Mind you, I've got several years of Puppet baggage so 'wiring' modules
together is in
my muscle memory, I'm not sure if that's the Ansible Way..
David,
I’m coming from a similar place in terms of seeing things as roles with features and I’m also just getting started with ansible.
I made a common role considering it as ‘included for all roles and applied conditionally’.
Tasks are included based on group membership, or host in inventory.
I organize the files dir into folders for each task, which each represent “features”.
You can account for configuration differences within tasks based on inventory as well.

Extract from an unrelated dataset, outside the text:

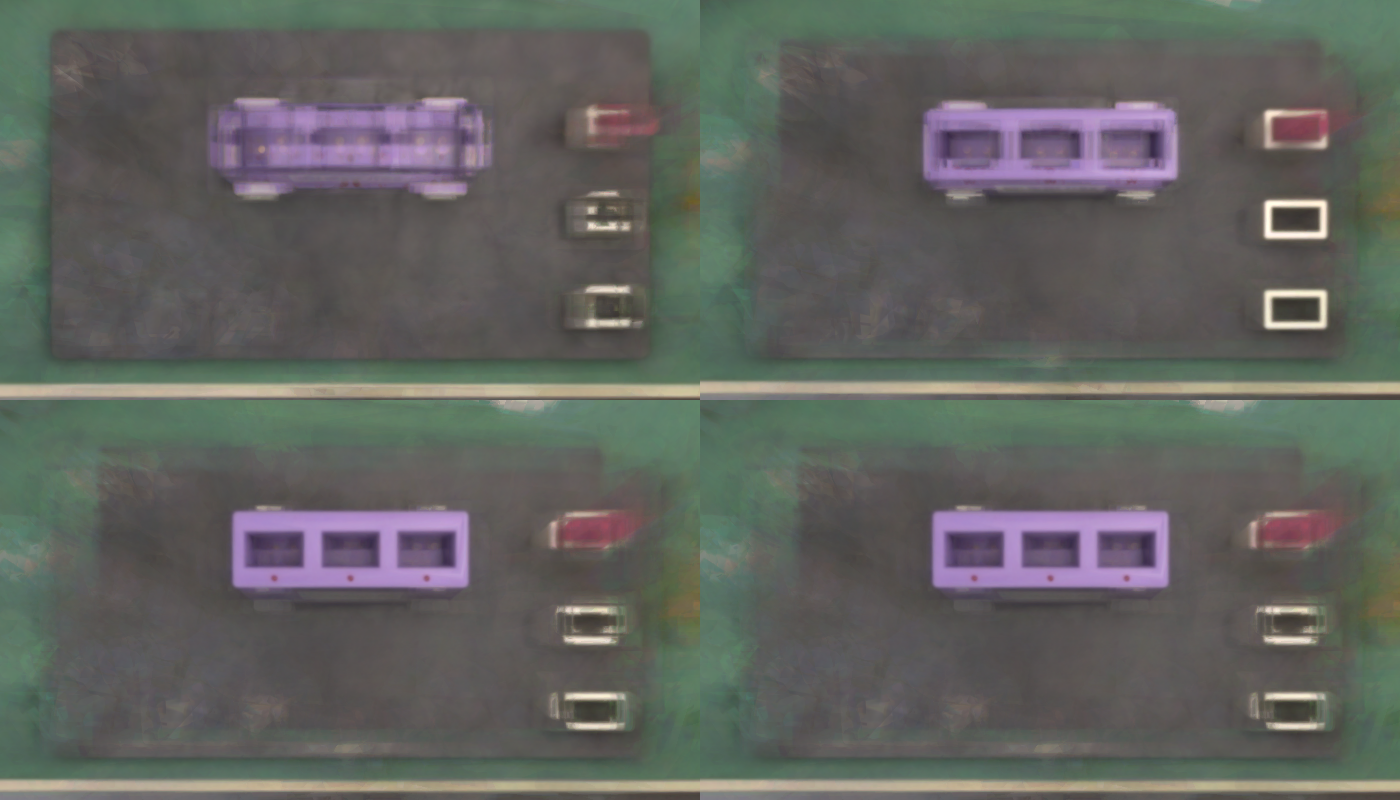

Based on ideas in this thread I’m considering breaking as much as I can into “feature” roles, which are added to “functional” roles, and only leaving what is truly common (ie. firewall rules, etc).
I recommend you take a step back and look at the problem from the perspective of your overall Configuration Management (CM) process. For example, what are your configuration items (CIs)? What is your change management process? What is your version control process? First document these processes and then adapt Ansible to fit them. In my experience Ansible is very flexible and can fit whatever process you have in place. I wouldn’t worry about Ansible’s terminology. Roles, Groups, etc. can be whatever you want them to be; they are just arbitrary labels.
The most important thing is to identify your CIs. Then structure your playbooks to manage them. Their level of granularity depends on the level that your CM plan calls for. Each CI should be under version control at the very least. Avoid the mistake of a tool-centric perspective. Focus on good, quality processes and then customize the tools to support them.